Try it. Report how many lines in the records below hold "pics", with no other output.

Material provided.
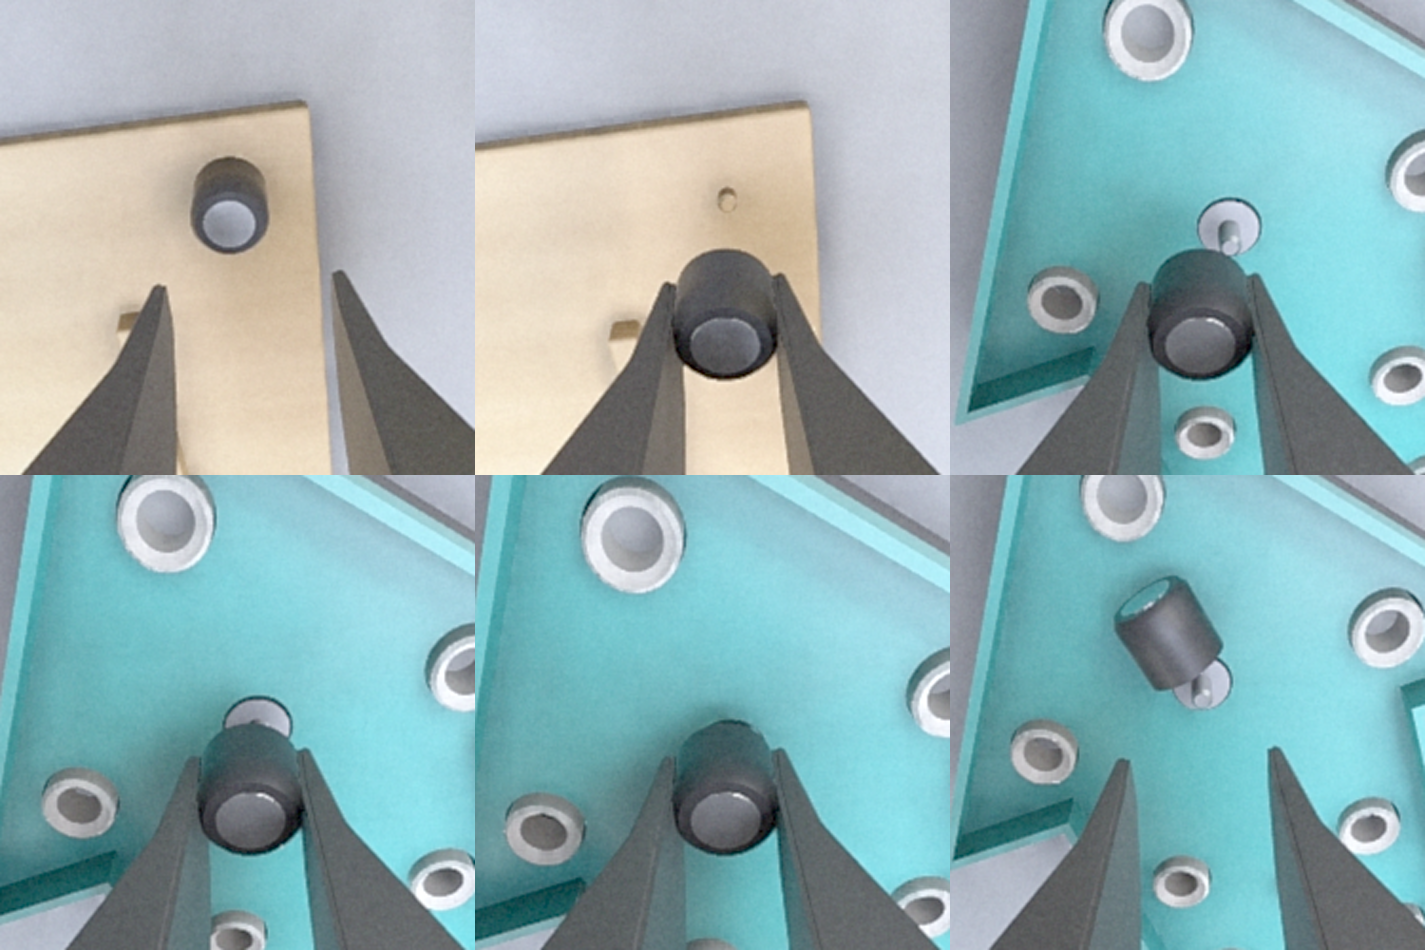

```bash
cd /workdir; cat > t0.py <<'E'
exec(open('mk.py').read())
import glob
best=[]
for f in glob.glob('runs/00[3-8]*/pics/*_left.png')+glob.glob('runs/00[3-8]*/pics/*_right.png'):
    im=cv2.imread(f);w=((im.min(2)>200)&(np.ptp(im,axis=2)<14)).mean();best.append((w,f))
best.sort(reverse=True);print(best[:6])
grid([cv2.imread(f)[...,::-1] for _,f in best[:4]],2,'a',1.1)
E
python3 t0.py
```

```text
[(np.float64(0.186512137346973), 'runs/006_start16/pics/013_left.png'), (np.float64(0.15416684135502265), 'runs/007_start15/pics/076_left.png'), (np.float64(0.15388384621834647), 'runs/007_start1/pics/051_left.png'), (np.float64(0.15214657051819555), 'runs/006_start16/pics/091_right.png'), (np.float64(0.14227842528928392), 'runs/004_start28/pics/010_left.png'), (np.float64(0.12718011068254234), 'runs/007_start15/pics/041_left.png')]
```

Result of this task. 2